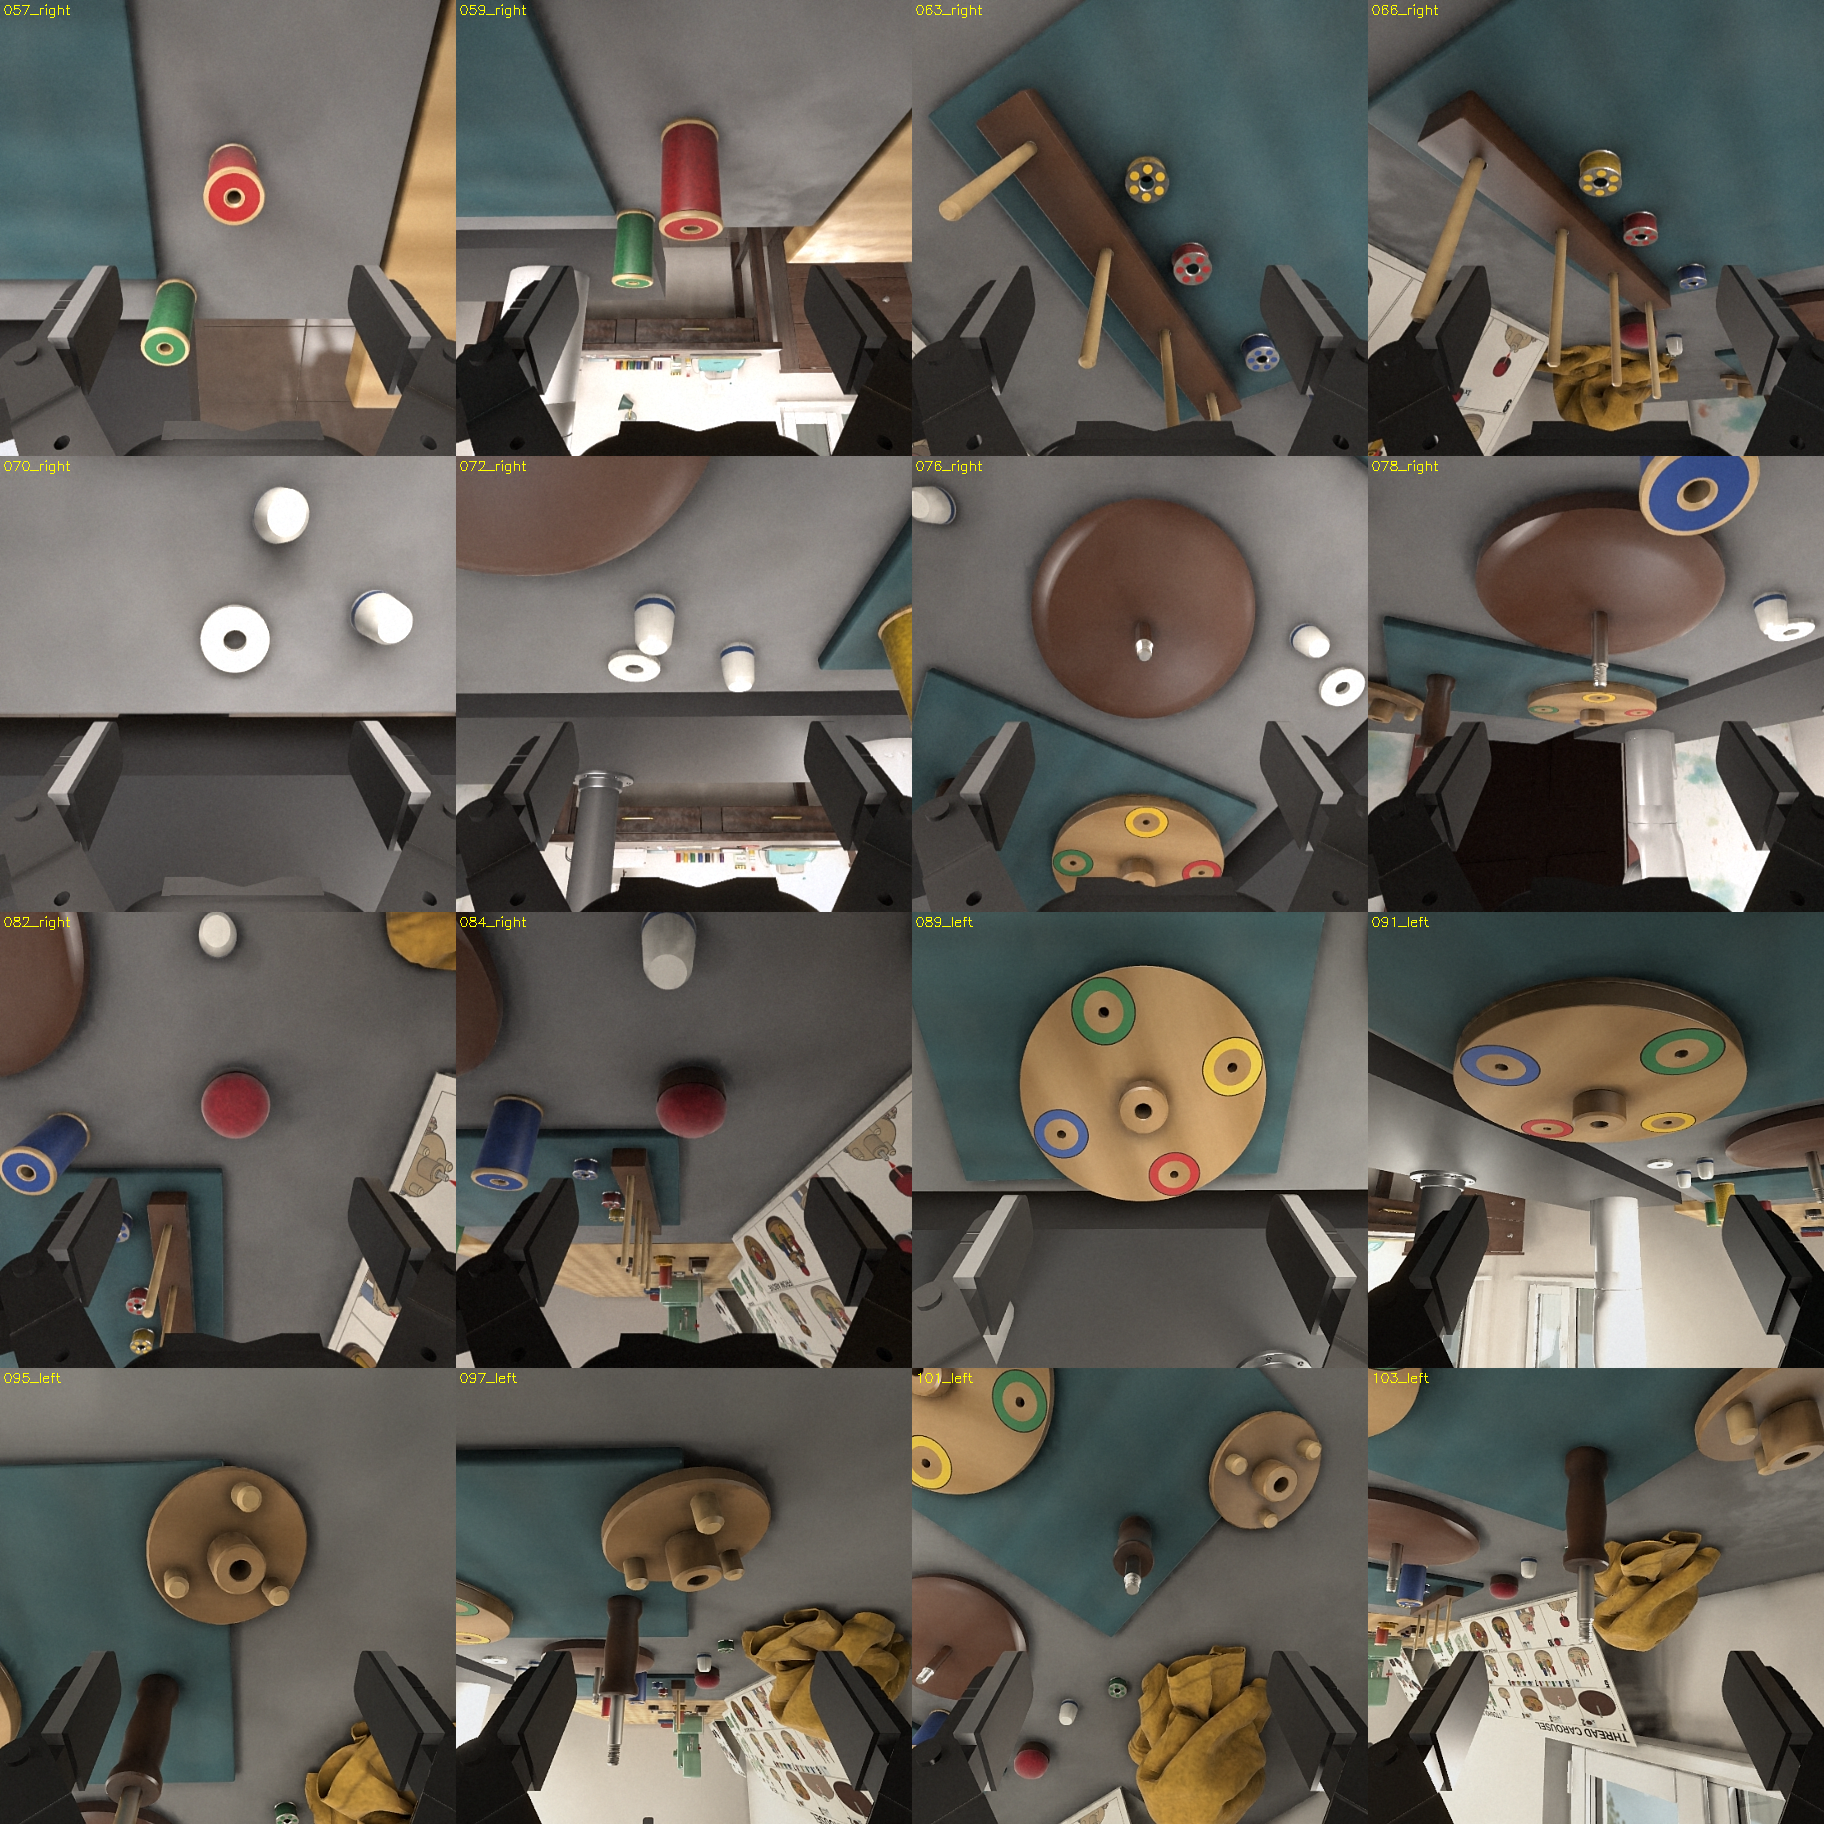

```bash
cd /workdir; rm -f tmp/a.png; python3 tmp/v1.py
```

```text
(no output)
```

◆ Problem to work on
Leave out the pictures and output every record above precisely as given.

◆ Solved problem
```bash
cd /workdir; rm -f tmp/a.png; python3 tmp/v1.py
```

```text
(no output)
```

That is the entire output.